Editorial - Give healthcare reform a chanceThe American public is a finicky lot, especially when it comes to change. The Republicans were counting on that in the health care reform debate.
The American public is a finicky lot, especially when it comes to change. The Republicans were counting on that in the health care reform debate. But now that the vote has been taken, and the health care reform bill signed into law last Tuesday by President Barack Obama, and more details about the bill are sinking in, public opinion has moved the other way.
Last Wednesday, a USA TODAY/Gallup Poll finds a plurality of Americans now think that the law is the way to go. By a margin of 49 percent to 40 percent, those polled favor the new bill as something positive. The largest single group, 48 percent, call the bill a good first step but needing more work. And that’s exactly it. The Senate has yet to approve a reconciliation bill to the new law, but even then Congress should continue tinkering with it until something is found that satisfies the most people.
It’s essentially sour grapes for losing Republicans to condemn health care reform as passed and signed into law, and to make threats of repeal.
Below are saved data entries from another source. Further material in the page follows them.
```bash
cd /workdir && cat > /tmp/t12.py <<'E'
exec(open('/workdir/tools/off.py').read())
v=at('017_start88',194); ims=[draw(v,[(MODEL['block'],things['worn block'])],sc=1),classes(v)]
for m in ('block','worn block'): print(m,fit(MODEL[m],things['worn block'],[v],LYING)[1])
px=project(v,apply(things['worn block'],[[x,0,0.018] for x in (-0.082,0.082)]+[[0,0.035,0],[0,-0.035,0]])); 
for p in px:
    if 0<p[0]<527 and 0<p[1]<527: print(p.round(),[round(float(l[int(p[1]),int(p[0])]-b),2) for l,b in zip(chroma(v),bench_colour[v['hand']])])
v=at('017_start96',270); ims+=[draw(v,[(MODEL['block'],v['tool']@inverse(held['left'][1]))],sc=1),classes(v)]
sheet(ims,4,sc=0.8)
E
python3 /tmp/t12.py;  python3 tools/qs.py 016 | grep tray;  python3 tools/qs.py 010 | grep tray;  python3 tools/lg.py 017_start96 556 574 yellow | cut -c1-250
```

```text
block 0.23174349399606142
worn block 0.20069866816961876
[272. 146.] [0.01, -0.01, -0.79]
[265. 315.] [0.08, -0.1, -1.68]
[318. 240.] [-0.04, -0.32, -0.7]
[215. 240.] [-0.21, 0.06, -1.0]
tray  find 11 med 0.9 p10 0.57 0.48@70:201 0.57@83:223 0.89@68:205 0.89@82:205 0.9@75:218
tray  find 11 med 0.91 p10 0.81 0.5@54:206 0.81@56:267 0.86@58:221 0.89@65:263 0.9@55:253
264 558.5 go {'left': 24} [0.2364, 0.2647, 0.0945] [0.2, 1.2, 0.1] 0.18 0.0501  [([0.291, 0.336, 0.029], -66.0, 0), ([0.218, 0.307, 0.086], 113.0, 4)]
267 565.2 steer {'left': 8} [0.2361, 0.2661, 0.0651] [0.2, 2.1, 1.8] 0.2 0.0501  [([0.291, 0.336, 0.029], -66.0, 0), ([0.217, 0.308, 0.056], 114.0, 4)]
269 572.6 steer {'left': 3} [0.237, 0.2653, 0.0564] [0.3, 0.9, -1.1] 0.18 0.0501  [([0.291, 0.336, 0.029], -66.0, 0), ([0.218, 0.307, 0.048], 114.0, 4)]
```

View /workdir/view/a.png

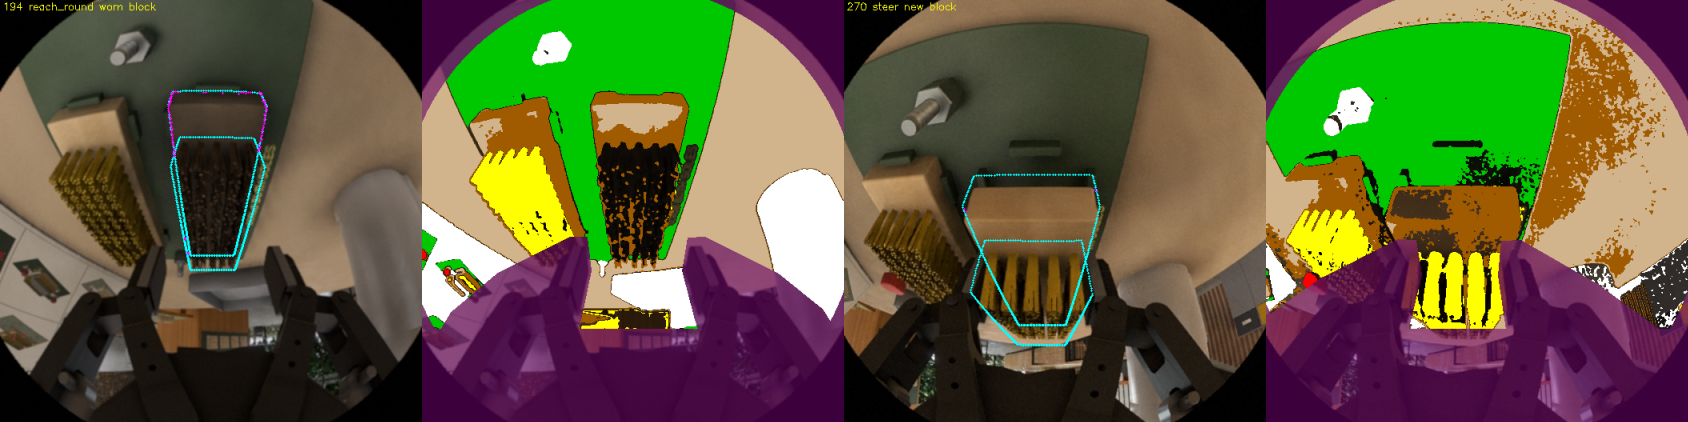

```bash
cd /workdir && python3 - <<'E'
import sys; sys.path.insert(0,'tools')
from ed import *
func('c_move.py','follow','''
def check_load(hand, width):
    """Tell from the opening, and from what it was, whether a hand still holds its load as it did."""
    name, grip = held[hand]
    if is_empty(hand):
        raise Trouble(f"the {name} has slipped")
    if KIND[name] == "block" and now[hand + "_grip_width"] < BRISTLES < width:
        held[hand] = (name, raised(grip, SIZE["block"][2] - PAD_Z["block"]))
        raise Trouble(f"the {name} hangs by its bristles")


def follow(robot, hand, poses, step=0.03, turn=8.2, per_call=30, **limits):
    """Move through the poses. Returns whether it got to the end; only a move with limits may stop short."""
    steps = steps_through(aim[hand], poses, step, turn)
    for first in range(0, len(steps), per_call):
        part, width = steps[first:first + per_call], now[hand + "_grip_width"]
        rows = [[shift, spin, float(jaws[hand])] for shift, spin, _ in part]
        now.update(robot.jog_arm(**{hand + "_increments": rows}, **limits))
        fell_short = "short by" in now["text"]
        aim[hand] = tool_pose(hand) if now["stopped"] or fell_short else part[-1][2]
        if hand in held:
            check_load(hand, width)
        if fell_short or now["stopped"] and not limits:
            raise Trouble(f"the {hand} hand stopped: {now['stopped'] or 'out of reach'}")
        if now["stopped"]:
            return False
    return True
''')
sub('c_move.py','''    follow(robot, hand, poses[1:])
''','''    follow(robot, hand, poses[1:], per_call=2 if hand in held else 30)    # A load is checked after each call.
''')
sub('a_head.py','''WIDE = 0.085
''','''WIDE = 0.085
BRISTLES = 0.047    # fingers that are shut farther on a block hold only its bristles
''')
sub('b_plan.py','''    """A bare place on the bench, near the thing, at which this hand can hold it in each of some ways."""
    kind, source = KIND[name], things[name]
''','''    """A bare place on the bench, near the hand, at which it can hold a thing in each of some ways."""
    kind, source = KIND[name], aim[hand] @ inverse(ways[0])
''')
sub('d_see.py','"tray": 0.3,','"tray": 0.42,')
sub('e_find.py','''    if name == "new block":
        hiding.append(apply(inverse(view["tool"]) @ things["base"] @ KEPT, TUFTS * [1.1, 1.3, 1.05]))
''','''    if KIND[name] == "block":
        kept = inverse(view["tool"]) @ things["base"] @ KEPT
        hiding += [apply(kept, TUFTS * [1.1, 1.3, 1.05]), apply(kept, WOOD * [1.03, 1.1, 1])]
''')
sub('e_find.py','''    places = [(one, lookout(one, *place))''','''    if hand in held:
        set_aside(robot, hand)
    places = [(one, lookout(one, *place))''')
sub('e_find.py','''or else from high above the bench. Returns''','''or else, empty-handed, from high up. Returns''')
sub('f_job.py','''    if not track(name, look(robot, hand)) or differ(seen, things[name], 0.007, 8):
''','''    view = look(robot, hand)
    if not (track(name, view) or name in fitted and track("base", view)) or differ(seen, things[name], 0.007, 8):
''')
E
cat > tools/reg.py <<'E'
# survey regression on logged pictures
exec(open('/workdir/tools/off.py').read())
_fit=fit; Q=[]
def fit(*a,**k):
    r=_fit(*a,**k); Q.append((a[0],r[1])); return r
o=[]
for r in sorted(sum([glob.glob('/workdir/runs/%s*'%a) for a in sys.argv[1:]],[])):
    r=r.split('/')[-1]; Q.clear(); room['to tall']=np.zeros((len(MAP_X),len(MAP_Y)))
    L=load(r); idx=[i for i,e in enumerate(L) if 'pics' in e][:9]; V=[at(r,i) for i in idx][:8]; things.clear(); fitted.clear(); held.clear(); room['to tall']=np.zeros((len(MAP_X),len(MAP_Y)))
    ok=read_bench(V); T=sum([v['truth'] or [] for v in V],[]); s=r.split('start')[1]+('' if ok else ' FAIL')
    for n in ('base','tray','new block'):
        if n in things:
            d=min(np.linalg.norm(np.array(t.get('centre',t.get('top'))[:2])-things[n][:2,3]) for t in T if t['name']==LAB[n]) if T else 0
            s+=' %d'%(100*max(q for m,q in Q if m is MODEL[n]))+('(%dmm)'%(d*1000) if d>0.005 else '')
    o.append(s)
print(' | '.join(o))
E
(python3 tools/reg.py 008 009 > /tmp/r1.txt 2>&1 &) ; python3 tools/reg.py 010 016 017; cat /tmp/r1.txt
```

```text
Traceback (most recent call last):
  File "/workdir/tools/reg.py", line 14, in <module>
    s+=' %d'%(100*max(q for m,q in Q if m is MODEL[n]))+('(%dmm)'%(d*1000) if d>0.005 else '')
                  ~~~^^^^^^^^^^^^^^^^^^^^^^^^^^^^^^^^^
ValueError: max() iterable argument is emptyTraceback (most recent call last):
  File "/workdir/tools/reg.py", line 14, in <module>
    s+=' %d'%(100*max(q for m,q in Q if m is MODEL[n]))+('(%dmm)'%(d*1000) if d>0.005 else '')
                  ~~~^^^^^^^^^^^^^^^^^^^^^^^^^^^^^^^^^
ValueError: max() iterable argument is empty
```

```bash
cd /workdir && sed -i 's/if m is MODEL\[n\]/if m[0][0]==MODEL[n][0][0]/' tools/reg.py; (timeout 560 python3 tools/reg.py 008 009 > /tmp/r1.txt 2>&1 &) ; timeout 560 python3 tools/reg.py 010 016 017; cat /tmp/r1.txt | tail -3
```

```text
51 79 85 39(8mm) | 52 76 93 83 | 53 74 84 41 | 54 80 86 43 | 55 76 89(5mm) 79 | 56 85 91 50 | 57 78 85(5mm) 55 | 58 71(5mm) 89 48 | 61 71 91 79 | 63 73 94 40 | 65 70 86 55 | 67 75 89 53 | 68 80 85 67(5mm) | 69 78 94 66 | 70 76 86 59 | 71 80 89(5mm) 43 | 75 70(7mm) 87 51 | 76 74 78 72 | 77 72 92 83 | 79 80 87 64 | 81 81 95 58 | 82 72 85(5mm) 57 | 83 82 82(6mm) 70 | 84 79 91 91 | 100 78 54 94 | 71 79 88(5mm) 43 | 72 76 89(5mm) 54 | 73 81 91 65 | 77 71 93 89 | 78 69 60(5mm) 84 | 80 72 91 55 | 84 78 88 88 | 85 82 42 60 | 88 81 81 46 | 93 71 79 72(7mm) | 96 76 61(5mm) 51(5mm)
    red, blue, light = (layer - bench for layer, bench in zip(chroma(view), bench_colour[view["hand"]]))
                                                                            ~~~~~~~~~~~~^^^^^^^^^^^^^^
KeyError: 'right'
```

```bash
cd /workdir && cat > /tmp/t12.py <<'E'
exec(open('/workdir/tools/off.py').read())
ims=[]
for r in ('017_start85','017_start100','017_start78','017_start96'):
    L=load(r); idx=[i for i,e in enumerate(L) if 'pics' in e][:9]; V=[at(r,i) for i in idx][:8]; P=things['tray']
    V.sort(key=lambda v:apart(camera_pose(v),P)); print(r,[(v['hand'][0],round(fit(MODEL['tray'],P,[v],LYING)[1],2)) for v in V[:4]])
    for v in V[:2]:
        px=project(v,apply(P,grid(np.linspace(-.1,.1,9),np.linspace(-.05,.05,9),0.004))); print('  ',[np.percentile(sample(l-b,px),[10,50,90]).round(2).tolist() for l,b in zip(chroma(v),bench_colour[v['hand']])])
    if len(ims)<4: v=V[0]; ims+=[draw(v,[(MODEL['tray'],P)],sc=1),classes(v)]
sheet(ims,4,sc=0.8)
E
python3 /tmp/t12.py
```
Instead of continuing their role of being naysayer to everything President Obama touches, the GOP should offer their own solutions to the idea pot and let the best rise to the surface.
As it is right now, the new law will allow people with pre-existing conditions to be insured, will remove caps on coverage, which should prevent bankruptcies caused by unpayable medical bills, and provide tax credits to small businesses struggling but still providing their employees with health insurance.
We also find it hard to understand why Governor Tim Pawlenty and Minnesota Republicans want Minnesota Attorney General Lori Swanson to join 14 other states in a lawsuit questioning the constitutionality of the law, especially when Pawlenty is counting on $300 million from the bill to help solve the state’s near $1 billion budget shortfall.
Government is to provide for the public safety and public health, and ensuring quality, affordable and portable health care to all Americans fits that bill.
This editorial appeared in the March 25 issue of the Bemidji Pioneer. The Pioneer and the Echo Press are owned by Forum Communications Company.